Queen consort of Hittite
- Tenure: c. 1400 BC

= Daduhepa =

14th century BC Hittite queen

Daduhepa (also written Daduḫepa or Duduḫepa; ) was a Hittite queen (Tawananna) who reigned in the 15th or 14th century BC. Her lineage is obscure, but she is believed to have been the consort of either Tudḫaliya I or Šuppiluliuma I.

== Biography ==
Daduhepa was one of the queens of the Hittite New Kingdom, and was one of the first Hittite queens to have a Hurrian name after Hittite incorporated that group into their kingdom.

In some sources, Daduhepa is stated to have been a wife of Šuppiluliuma I along with Henti, who also had a Hurrian name. In this case, she would have had the sons Arnuwanda II and Muršili II.
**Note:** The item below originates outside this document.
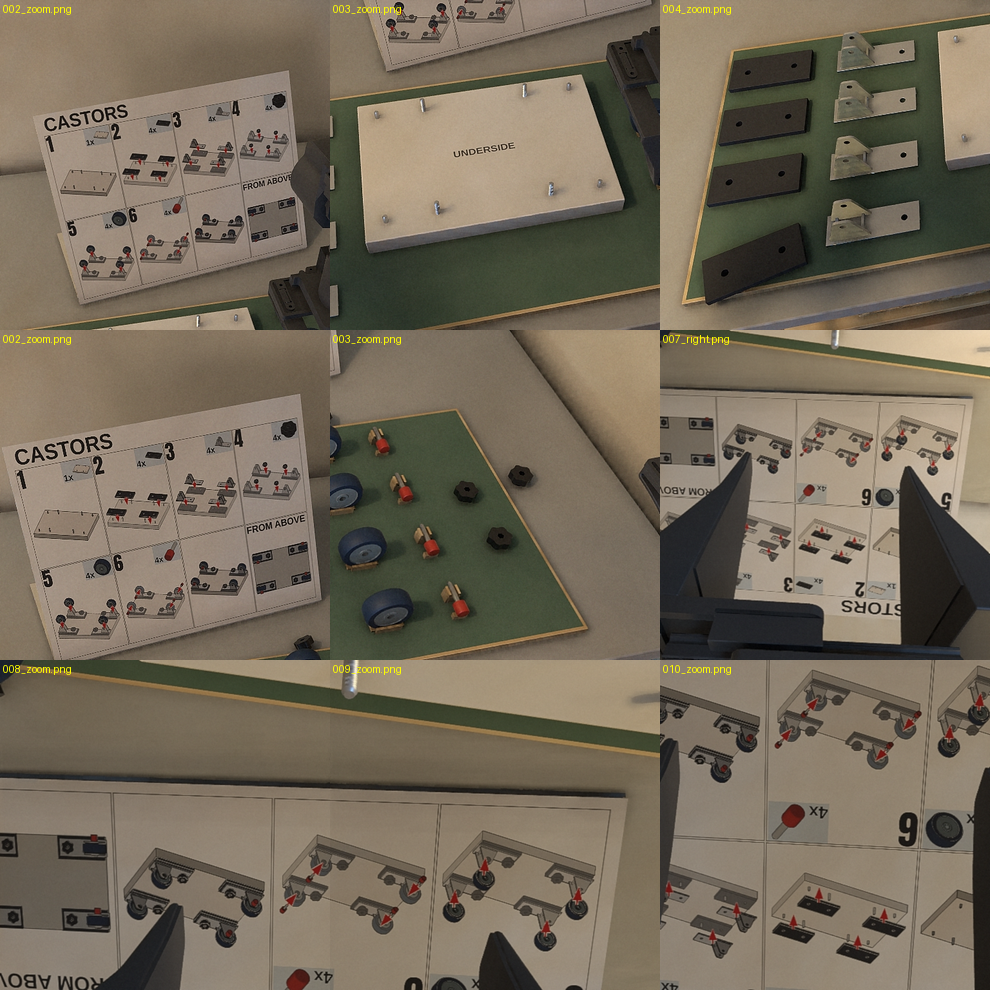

In more recent studies, evidence points to Daduhepa being the consort of Šuppiluliuma's father, who is known as Tudḫaliya or Tašmišarri. Because she was written about as being queen during her son's rule, Daduhepa is believed to have outlived her husband and maintained her status of queen, as per the Tawananna tradition. She has been found depicted and named on several seals alongside her son Šuppiluliuma. She retained her status until her death around 1345 BC, after which Henti, the first wife of Šuppiluliuma, assumed the title of Tawananna and the queenship.